Ich habe auch viele lustige und interessante Geschichten aus der Arbeit mit dem Heilungs-Team, aber wieder würde das hier alles in die Länge ziehen.  


An einem Punkt fing ich an, meine Mitglieder im Team zu berücksichtigen – die Menschen, von denen ich annahm, sie seien die spirituellste Elite und weise.  Obwohl sie mir in jeder Hinsicht überlegen waren, dachte ich, dass sie nicht da waren, wo ich sein wollte, wenn ich ihr Alter erreiche.  Ich empfand eine Distanz von Gott im Christentum.  Ich diskutierte mit meinem Pastor, erklärte ihm, dass ich meine Beziehung zu Gott ausbauen wollte.  Er schlug vor, ich könne versuchen, häufiger während des Tages zu beten, er erwähnte, dass Muslime fünfmal am Tag beten, was vermutlich in dieser Angelegenheit hilfreich sein könnte.  Natürlich versuchte er nicht, mein Interesse am Islam zu wecken.  Doch das tat er.  

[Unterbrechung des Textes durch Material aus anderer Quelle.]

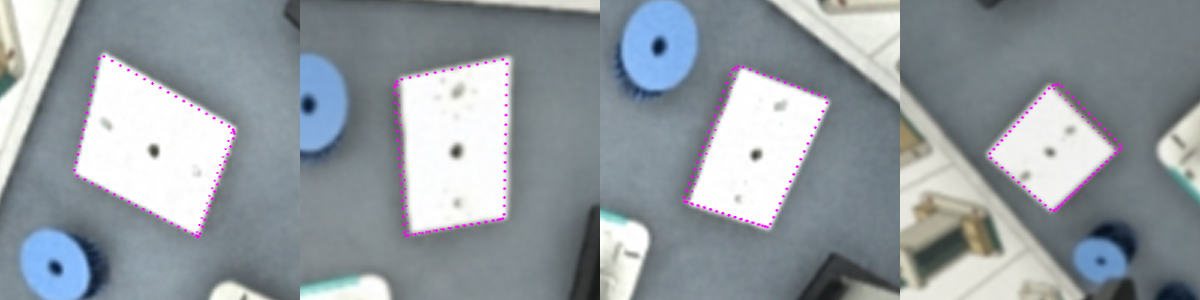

Ich hatte andere Schwierigkeiten mit dem Christentum.  Das Konzept, dass der Himmel nur erreicht werden kann, wenn man Jesus als unseren Erlöser akzeptiert, ohne dass gute oder schlechte Taten einen Einfluss haben, das war eine Vorstellung, die meiner Meinung nach dem gesunden Menschenverstand widersprach.  Theoretisch gesehen, würde im Christentum eine Person, die den ganzen Tag sündigt, in den Himmel kommen, wenn sie eine Sekunde vor ihrem Tod Jesus als ihren Erlöser akzeptiert.  Der Mensch, der Gutes tut, jeden Tag seines Lebens, der nicht während seines Lebens Jesus als seinen Erlöser akzeptiert, wird mit ewiger Hölle bestraft.   Was ergibt das für einen Sinn?  Es gibt noch viele zusätzliche Probleme mit dem Christentum, aber ich werde an dieser Stelle nicht darauf eingehen.